Leede has not done its own analysis of Point Thomson data. Brusenhan said that would be a lot of work for a company the size of Leede, which although it has geoscientists on staff, would have to add staff and devote 100 percent of its time to Point Thomson. He said geoscientists at Leede have reviewed analysis done by the operator on Point Thomson and have not expressed any concerns about the plan.

Leede active in Texas, Oklahoma

Brusenhan said Leede is a smaller independent focused primarily in western Oklahoma and West Texas, although the company has also worked in other states.

In the early to mid-1980s, he said, Leede drilled what were at the time the two deepest wells ever drilled in North America, more than 25,000 feet, in Oklahoma.

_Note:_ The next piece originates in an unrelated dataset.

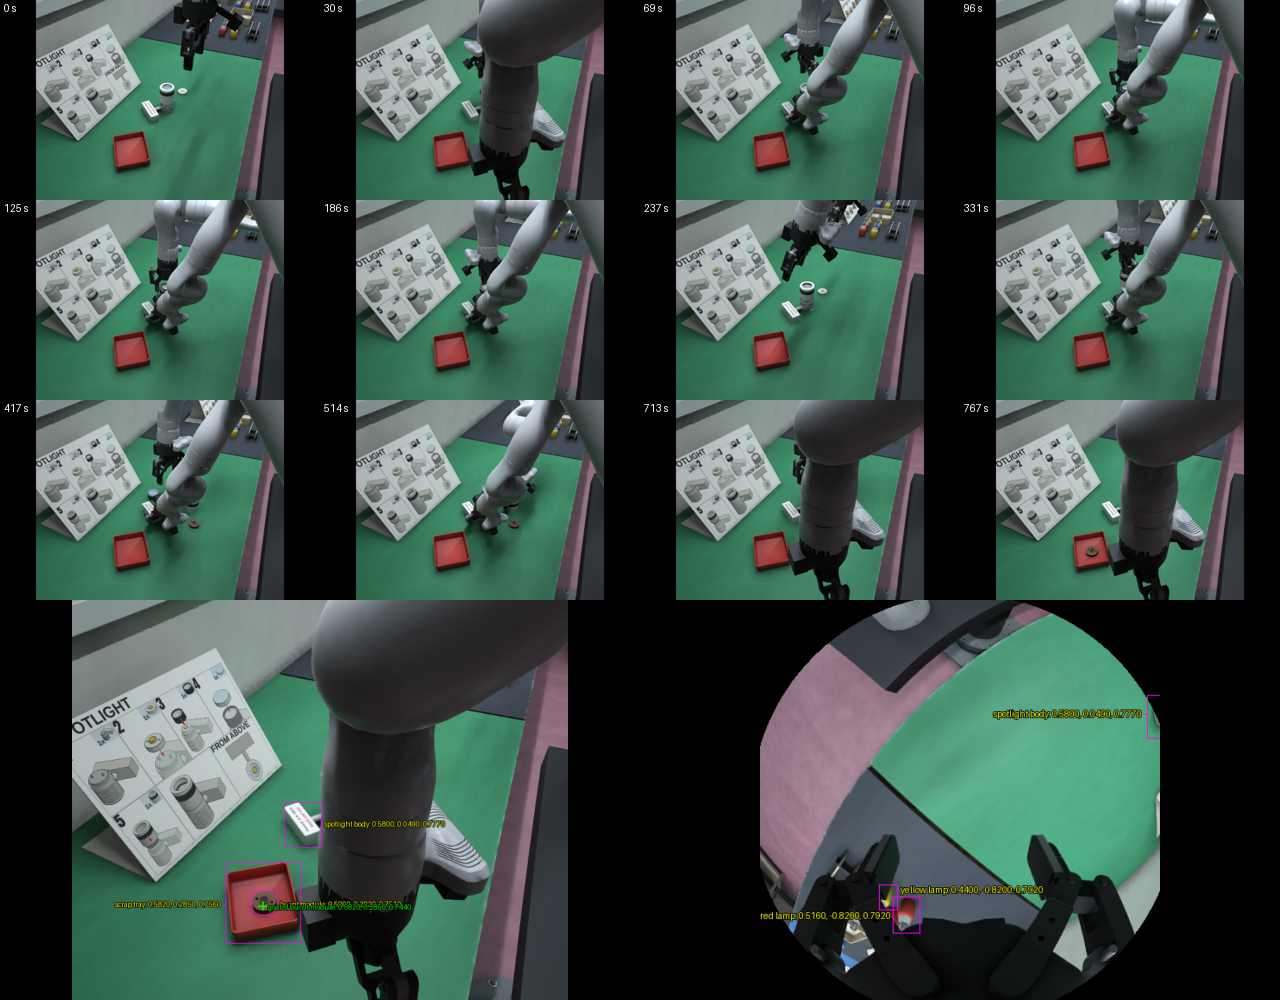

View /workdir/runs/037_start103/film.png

Some bigger companies had been unable to drill and complete the wells, and Leede took a farm out and drilled the wells, completed them and developed the gas field.

Last September, Brusenhan told Petroleum News, BP asked Leede to share expertise on how it drilled those deep gas wells and the company spent the better part of a day sharing expertise on how Leede was able to design the wells and understand the geoscience.

Brusenhan said at the hearing that the minority interest owners feel that development of Point Thomson will increase oil and gas infrastructure in the state and should help encourage more independents to come to Alaska.

He told Petroleum News that long range Leede is interested in other things in Alaska. “Long range, we like Alaska,” he said. “We think they’ll be other opportunities in Alaska and we would like to do more in Alaska.” For Leede, Brusenhan said, Alaska is “like an international play … but it’s the United States of America: And that’s what its appeal is to us.”